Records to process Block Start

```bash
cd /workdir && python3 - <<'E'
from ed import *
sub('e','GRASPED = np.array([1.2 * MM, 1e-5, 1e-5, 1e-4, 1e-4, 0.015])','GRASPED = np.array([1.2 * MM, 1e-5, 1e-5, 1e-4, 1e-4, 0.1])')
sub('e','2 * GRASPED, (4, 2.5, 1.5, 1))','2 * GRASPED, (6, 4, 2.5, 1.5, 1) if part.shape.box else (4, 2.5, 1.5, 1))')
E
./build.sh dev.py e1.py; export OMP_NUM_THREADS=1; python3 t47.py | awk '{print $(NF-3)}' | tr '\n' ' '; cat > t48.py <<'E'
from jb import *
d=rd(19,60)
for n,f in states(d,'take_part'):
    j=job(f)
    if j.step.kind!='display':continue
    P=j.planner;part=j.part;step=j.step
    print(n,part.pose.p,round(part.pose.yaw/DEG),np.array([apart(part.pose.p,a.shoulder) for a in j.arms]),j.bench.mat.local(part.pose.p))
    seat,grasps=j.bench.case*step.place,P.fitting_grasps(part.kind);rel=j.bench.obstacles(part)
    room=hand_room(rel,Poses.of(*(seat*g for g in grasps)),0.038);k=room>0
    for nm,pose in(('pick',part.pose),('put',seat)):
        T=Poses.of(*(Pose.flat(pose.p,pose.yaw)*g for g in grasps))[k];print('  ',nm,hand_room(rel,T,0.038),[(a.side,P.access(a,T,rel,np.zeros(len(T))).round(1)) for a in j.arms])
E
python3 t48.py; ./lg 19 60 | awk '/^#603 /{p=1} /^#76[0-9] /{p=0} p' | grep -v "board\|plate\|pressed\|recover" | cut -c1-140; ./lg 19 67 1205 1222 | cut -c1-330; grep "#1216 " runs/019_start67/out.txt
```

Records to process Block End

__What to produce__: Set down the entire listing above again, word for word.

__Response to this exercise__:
```bash
cd /workdir && python3 - <<'E'
from ed import *
sub('e','GRASPED = np.array([1.2 * MM, 1e-5, 1e-5, 1e-4, 1e-4, 0.015])','GRASPED = np.array([1.2 * MM, 1e-5, 1e-5, 1e-4, 1e-4, 0.1])')
sub('e','2 * GRASPED, (4, 2.5, 1.5, 1))','2 * GRASPED, (6, 4, 2.5, 1.5, 1) if part.shape.box else (4, 2.5, 1.5, 1))')
E
./build.sh dev.py e1.py; export OMP_NUM_THREADS=1; python3 t47.py | awk '{print $(NF-3)}' | tr '\n' ' '; cat > t48.py <<'E'
from jb import *
d=rd(19,60)
for n,f in states(d,'take_part'):
    j=job(f)
    if j.step.kind!='display':continue
    P=j.planner;part=j.part;step=j.step
    print(n,part.pose.p,round(part.pose.yaw/DEG),np.array([apart(part.pose.p,a.shoulder) for a in j.arms]),j.bench.mat.local(part.pose.p))
    seat,grasps=j.bench.case*step.place,P.fitting_grasps(part.kind);rel=j.bench.obstacles(part)
    room=hand_room(rel,Poses.of(*(seat*g for g in grasps)),0.038);k=room>0
    for nm,pose in(('pick',part.pose),('put',seat)):
        T=Poses.of(*(Pose.flat(pose.p,pose.yaw)*g for g in grasps))[k];print('  ',nm,hand_room(rel,T,0.038),[(a.side,P.access(a,T,rel,np.zeros(len(T))).round(1)) for a in j.arms])
E
python3 t48.py; ./lg 19 60 | awk '/^#603 /{p=1} /^#76[0-9] /{p=0} p' | grep -v "board\|plate\|pressed\|recover" | cut -c1-140; ./lg 19 67 1205 1222 | cut -c1-330; grep "#1216 " runs/019_start67/out.txt
```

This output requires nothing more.